Reporter: Fitri Nur Arifenie | Editor: Tri Adi
Krisis ekonomi 1998 memang susah untuk dilupakan. Maklum, ketika itu, begitu banyak buruh pabrik kehilangan pekerjaan lantaran pabrik tutup akibat krisis. Namun, saat itu pula adalah tonggak baru bagi para mantan buruh itu untuk memulai hidup baru sebagai pengusaha.
Tak percaya? Datanglah ke sentra pembuatan boneka di Desa Rawa Lumbu, Bekasi, Jawa Barat. Di desa itu setidaknya ada 25 industri boneka kelas rumahan yang dikelola oleh para bekas buruh korban resesi ekonomi 14 tahun silam.
Salah satu bekas buruh yang mencetak sukses sebagai pengusaha boneka itu adalah Nana Anang Sujana.
Sepertinya sudah menjadi suratan takdir, setelah lima tahun bekerja, Nana menjadi korban pemutusan hubungan kerja (PHK). Tapi, nasib buruk inilah yang justru menjadi momentum bagi Nana untuk memulai hidup baru sebagai pebisnis. Setelah kehilangan pekerjaan, Sujana mulai berjualan bahan baku boneka dan juga limbah sisa pembuatan boneka.
Dagang kecil itu berbuah besar. Dari hasil dagang limbah, Nana berhasil mengumpulkan uang Rp 500.000. Uang inilah yang dia jadikan modal untuk membangun usaha pembuatan boneka sendiri dengan merek Hayashi Toys.
Berbagai bentuk boneka lahir dari kreasi dan imajinasi bapak lima anak ini. Kini berbagai macam produk boneka Hayashi telah dipasarkan ke berbagai kota seperti Semarang, Bandung, Surabaya, dan kota- kota besar lainnya.

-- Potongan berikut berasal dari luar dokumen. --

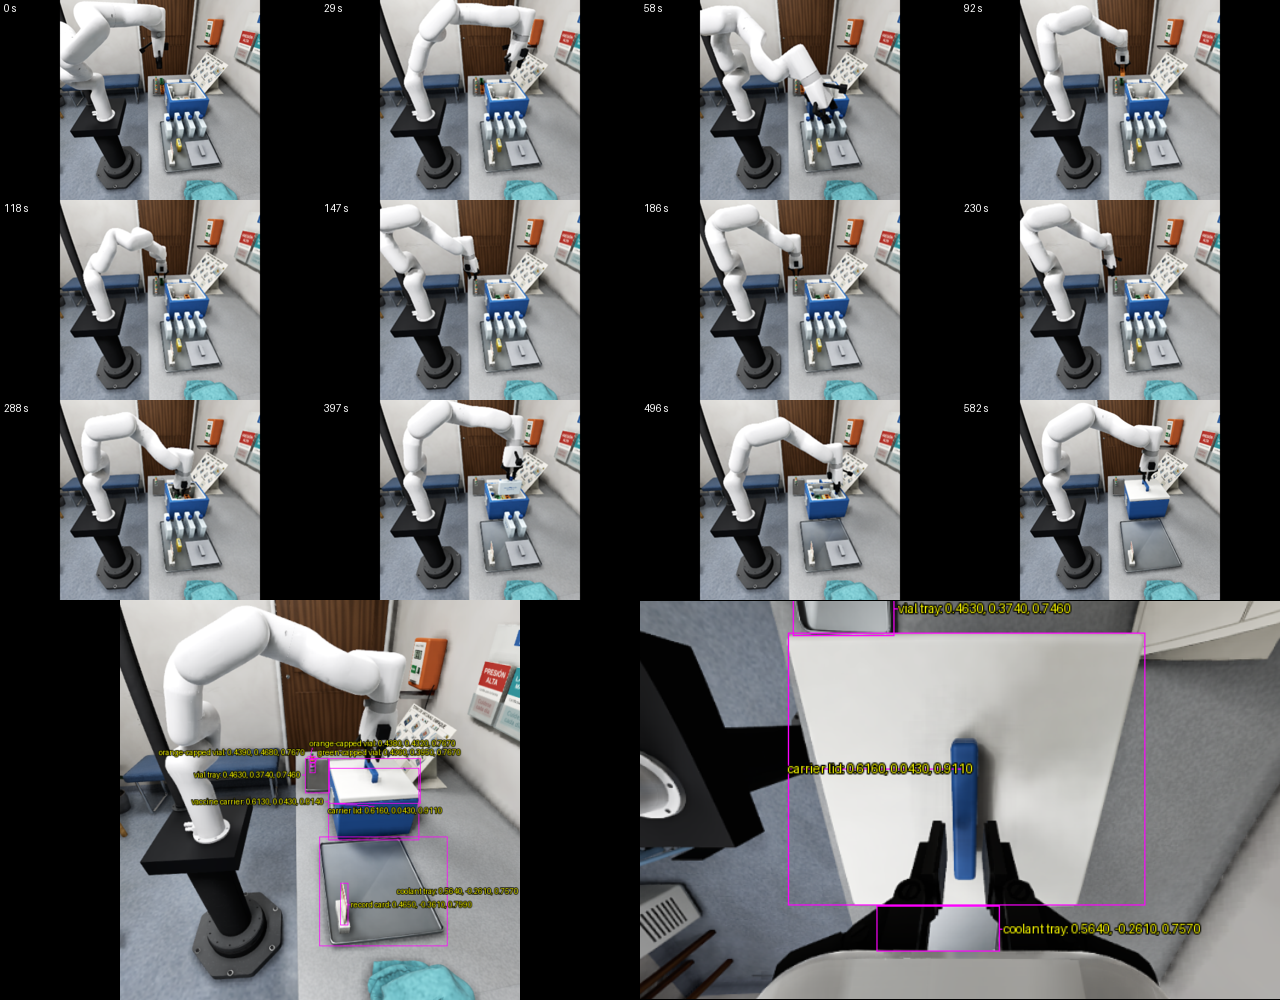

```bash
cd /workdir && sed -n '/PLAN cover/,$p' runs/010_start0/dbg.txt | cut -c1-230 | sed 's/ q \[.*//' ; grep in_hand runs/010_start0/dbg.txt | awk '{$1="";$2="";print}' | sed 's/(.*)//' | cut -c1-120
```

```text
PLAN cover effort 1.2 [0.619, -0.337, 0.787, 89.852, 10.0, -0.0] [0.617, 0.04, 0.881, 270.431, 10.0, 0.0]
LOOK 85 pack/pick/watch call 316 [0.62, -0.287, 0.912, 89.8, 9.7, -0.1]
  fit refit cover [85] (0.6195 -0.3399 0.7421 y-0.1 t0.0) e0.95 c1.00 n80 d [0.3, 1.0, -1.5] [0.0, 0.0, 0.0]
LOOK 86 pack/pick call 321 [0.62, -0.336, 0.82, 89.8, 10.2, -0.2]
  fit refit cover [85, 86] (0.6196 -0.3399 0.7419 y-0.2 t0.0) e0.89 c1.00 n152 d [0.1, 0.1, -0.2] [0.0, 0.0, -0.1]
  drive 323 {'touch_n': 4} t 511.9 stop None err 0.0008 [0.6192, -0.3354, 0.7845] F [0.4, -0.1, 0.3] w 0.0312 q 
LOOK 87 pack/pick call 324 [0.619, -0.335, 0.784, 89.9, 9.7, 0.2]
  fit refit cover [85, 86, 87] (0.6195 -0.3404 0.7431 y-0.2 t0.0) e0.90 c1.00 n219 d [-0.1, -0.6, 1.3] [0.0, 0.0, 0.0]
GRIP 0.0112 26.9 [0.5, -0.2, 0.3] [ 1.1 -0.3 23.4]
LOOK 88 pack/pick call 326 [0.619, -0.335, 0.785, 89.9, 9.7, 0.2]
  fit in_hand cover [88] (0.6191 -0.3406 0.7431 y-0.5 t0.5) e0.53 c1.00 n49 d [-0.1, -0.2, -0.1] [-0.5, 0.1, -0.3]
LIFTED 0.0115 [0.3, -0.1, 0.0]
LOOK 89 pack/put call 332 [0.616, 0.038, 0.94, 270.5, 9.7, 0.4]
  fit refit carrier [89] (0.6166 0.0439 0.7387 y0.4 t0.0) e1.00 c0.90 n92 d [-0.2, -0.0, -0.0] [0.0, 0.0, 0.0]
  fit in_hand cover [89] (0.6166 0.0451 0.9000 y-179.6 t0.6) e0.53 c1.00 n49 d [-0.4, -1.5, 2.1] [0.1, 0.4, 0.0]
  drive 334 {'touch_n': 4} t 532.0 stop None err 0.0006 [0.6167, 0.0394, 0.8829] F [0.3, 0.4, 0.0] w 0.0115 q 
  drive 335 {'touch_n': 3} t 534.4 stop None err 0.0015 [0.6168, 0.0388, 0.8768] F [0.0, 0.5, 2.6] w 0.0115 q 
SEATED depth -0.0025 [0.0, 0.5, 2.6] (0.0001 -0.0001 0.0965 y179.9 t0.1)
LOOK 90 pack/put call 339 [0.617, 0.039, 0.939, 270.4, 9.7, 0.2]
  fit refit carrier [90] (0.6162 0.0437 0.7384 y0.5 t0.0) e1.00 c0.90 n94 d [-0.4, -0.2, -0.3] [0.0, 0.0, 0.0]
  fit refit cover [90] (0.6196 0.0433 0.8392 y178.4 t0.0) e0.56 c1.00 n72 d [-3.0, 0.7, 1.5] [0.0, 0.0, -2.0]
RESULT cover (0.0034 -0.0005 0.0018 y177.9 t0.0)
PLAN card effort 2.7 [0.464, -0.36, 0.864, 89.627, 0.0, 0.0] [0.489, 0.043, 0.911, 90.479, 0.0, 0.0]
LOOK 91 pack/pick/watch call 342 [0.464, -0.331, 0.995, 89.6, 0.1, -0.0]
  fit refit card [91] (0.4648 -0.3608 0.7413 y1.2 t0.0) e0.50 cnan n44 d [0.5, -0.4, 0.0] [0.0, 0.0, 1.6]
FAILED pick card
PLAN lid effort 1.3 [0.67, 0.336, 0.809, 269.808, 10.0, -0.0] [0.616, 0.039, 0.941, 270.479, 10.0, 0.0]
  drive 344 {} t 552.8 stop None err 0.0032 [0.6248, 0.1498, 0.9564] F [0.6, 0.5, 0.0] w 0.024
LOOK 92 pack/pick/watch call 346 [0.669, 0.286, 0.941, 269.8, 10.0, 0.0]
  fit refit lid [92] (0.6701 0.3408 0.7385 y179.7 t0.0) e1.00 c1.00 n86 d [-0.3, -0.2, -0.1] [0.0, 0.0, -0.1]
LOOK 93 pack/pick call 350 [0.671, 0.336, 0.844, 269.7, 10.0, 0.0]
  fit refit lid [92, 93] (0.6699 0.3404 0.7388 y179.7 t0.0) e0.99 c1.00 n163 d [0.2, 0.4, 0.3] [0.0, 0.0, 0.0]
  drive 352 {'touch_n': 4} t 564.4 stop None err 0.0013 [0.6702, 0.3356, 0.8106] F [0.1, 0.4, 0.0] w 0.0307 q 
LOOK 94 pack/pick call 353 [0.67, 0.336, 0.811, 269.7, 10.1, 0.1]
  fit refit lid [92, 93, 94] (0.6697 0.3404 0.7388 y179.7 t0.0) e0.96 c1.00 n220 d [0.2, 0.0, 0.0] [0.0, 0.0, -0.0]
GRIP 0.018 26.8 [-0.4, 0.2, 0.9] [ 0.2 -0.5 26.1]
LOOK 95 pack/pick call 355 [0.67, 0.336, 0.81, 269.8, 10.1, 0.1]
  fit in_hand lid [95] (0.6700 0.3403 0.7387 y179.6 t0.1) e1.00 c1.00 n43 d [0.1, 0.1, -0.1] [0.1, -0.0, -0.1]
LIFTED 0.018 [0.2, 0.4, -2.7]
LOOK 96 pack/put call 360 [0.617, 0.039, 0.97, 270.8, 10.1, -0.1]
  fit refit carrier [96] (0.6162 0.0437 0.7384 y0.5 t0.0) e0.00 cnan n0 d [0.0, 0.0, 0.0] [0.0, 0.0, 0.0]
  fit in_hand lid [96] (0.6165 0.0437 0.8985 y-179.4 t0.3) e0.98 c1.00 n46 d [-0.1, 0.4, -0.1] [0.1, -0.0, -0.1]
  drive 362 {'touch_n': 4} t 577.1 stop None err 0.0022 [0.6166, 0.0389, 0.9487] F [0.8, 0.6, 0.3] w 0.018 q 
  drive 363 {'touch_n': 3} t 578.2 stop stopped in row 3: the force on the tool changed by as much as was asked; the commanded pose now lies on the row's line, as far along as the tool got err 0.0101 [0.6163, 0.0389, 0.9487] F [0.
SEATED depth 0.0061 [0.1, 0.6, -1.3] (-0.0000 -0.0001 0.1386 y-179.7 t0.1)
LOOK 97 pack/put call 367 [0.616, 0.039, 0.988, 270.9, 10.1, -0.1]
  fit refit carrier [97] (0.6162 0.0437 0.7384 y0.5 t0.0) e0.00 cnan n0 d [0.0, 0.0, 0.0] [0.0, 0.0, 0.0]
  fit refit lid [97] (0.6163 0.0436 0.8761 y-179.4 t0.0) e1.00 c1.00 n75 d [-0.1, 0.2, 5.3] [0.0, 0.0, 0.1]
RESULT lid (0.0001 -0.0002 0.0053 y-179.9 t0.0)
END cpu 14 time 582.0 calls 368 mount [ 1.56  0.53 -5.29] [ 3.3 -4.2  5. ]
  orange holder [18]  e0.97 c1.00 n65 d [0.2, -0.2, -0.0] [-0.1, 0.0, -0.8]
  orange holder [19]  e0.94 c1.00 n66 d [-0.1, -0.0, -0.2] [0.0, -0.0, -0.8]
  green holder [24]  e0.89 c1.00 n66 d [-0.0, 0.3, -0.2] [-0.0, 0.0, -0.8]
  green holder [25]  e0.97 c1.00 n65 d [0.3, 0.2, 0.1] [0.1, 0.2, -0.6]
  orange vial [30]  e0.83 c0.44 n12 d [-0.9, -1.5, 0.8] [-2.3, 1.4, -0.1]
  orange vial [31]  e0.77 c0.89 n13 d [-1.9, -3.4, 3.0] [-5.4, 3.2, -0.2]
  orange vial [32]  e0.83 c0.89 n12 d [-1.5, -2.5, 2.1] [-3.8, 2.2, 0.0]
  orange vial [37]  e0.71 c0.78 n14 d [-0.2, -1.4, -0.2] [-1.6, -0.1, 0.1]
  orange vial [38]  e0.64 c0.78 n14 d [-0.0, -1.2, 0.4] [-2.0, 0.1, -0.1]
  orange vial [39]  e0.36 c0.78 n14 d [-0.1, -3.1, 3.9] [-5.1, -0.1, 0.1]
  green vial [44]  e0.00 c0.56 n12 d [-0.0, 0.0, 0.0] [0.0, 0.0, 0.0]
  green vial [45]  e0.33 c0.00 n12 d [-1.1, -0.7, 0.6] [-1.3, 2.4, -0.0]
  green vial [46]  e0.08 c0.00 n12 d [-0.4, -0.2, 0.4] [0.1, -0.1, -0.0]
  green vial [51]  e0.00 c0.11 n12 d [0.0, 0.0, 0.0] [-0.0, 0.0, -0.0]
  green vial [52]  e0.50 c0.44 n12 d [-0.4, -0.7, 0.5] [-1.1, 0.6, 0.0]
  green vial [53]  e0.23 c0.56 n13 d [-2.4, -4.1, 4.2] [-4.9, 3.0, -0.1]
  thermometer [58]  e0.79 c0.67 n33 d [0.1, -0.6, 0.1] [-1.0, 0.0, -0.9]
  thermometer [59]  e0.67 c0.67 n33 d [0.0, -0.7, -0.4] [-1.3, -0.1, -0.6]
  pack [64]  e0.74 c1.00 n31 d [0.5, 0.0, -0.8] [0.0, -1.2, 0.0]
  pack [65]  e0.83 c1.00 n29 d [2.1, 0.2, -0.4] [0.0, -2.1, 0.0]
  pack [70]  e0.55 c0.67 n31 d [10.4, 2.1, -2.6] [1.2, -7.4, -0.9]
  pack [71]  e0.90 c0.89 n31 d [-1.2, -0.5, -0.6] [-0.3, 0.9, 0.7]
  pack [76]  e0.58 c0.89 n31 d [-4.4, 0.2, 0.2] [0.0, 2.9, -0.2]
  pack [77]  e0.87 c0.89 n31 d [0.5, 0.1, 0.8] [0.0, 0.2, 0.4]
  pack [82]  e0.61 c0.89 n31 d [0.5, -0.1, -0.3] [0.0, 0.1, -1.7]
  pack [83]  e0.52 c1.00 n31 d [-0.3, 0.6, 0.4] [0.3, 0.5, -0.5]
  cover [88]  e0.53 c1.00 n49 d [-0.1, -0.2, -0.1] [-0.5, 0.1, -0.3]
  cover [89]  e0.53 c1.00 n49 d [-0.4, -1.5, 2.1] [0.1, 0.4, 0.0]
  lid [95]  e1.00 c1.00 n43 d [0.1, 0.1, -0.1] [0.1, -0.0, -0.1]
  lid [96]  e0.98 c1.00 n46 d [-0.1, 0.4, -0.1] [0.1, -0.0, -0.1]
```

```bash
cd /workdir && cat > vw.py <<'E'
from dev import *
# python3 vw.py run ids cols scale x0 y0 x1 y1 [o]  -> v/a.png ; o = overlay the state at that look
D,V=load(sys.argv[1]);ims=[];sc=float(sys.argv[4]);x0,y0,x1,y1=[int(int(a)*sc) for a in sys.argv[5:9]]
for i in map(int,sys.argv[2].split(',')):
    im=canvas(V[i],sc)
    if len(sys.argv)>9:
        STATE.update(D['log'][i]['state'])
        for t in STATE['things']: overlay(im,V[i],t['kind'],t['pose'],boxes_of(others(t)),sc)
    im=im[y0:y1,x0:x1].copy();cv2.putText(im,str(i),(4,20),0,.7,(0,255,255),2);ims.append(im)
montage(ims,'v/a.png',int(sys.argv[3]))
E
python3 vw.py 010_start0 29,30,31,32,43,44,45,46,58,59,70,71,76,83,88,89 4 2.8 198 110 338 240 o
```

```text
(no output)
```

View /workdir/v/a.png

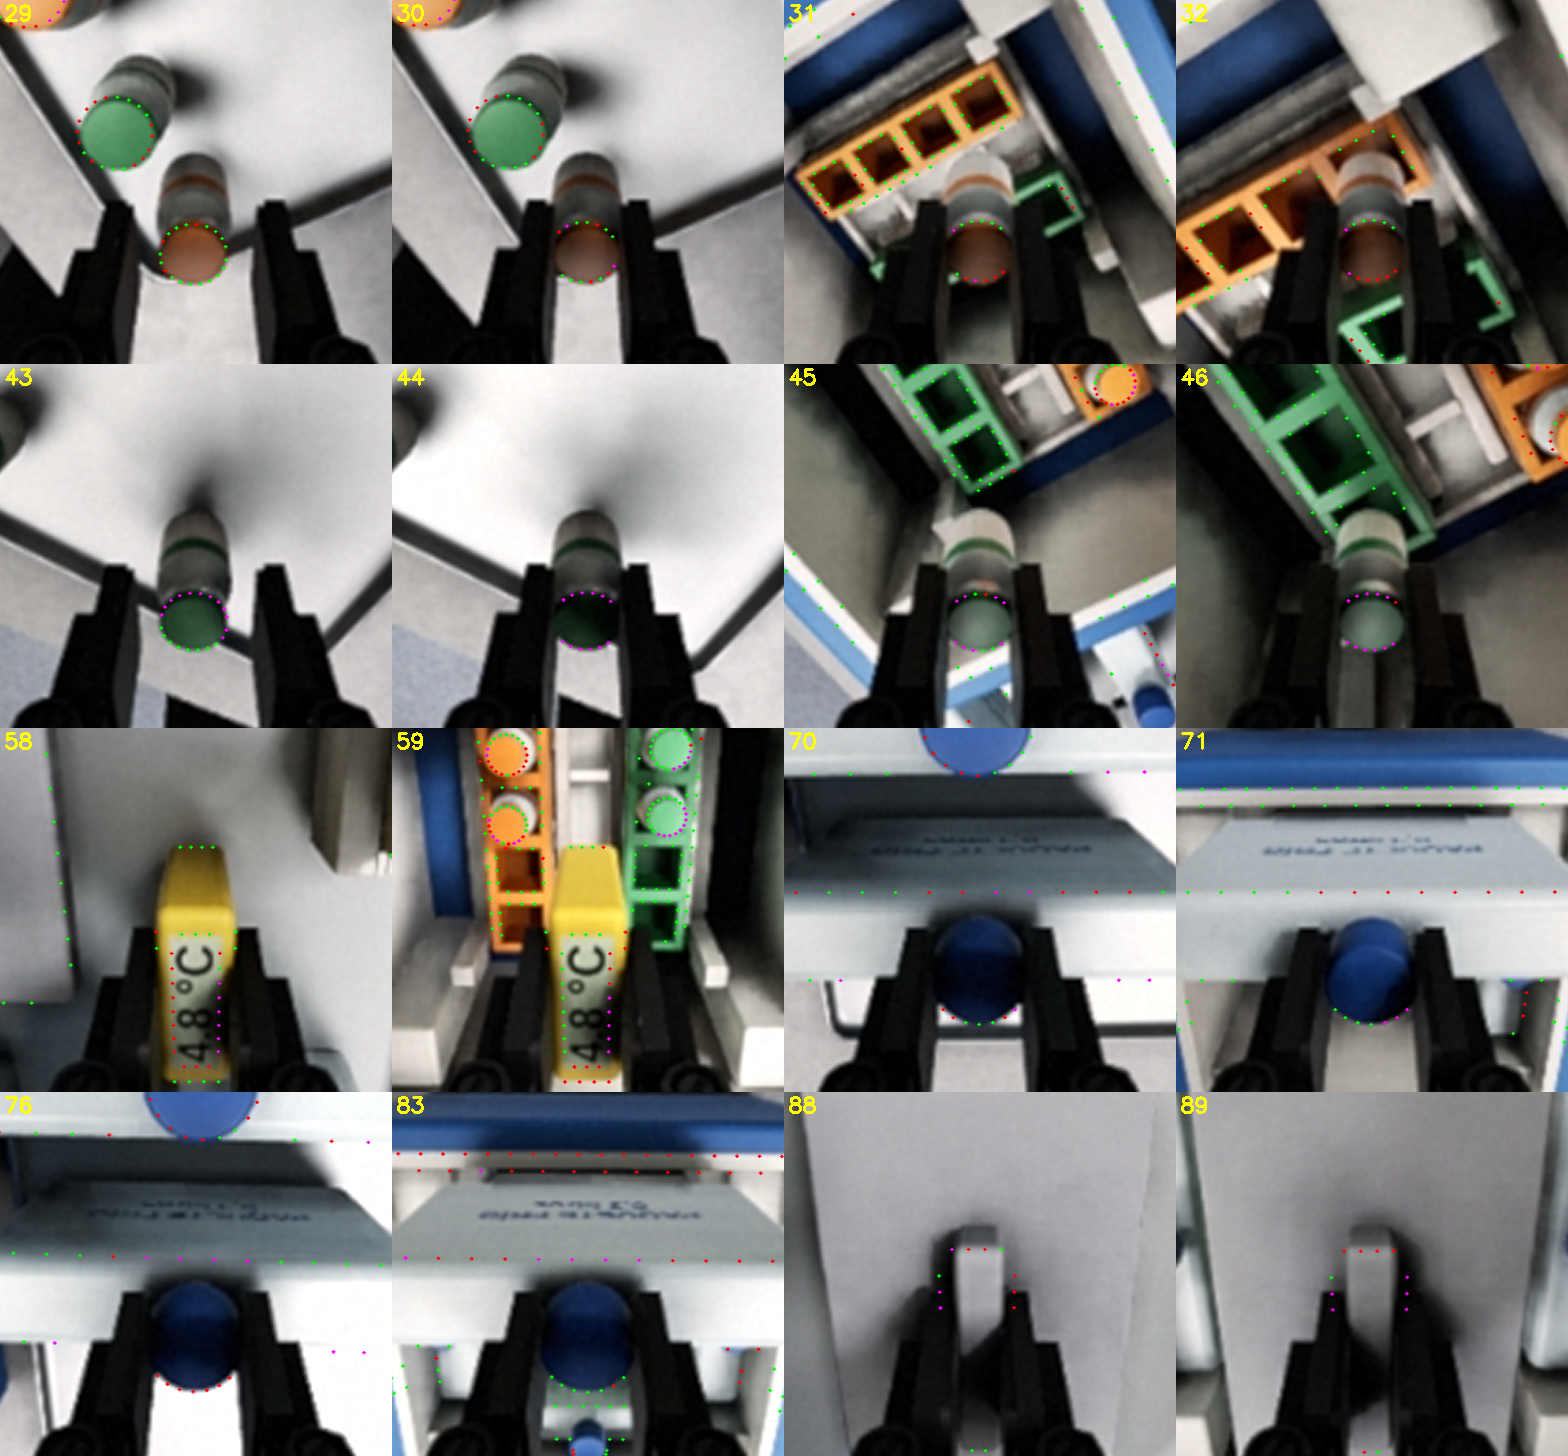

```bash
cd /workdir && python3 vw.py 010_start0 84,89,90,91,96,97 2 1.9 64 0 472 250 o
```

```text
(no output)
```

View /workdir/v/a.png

Bahkan, usaha Nana berbiak lumayan cepat. Dalam jangka waktu 14 tahun, usaha ini telah mampu mempekerjakan 108 pekerja. Bahkan, kini Nana sudah berhasil meraup omzet hingga Rp 1,2 miliar per bulan. "Peminat boneka datang dari seluruh daerah di Indonesia," kata Nana.
Selain Nana, mantan buruh yang juga sukses sebagai pengusaha boneka adalah Saipunawas Raepani. Ia memulai bisnis pembuatan boneka ini sejak tahun 2000. Dengan modal lima mesin jahit dan uang pinjaman sebesar Rp 12 juta, Saipunawas membesarkan usahanya yang bernama PD Dwi Putra Mandiri Toys.
Saat memulai produksi, Saipunawas bercerita, produksinya masih sekitar 100 boneka per hari atau sekitar 3.000 boneka per bulan. Beruntung, dari hari ke hari, permintaan boneka kian deras mengalir. Mau tidak mau, ia harus menambah kapasitas produksi.
Saipunawas pun merasa perlu menambah mesin jahit bekas pabrik. Selain itu juga, ia juga menggandeng penduduk di sekitar rumahnya untuk menjadi mitra. "Mesin jahit itu saya serahkan kepada warga yang bersedia untuk menjadi mitra," kata Saipunawas.
Satu mitra mendapatkan lima mesin jahit. Alhasil pada 2004, produksi boneka Saipunawas bisa melonjak hingga 8.000 boneka per bulan. "Usaha ini terus berkembang," ujarnya, senang.
Sekarang, Saipunawas sudah mampu memproduksi sebanyak 15.000 boneka per bulan. Memanfaatkan jejaring yang telah lama dibinanya, Saipunawas berhasil memasarkan boneka di Jakarta, Surabaya hingga Samarinda. Dengan harga jual boneka antara Rp 7.000 hingga Rp 125.000, ia meraih omzet Rp 600 juta per bulan.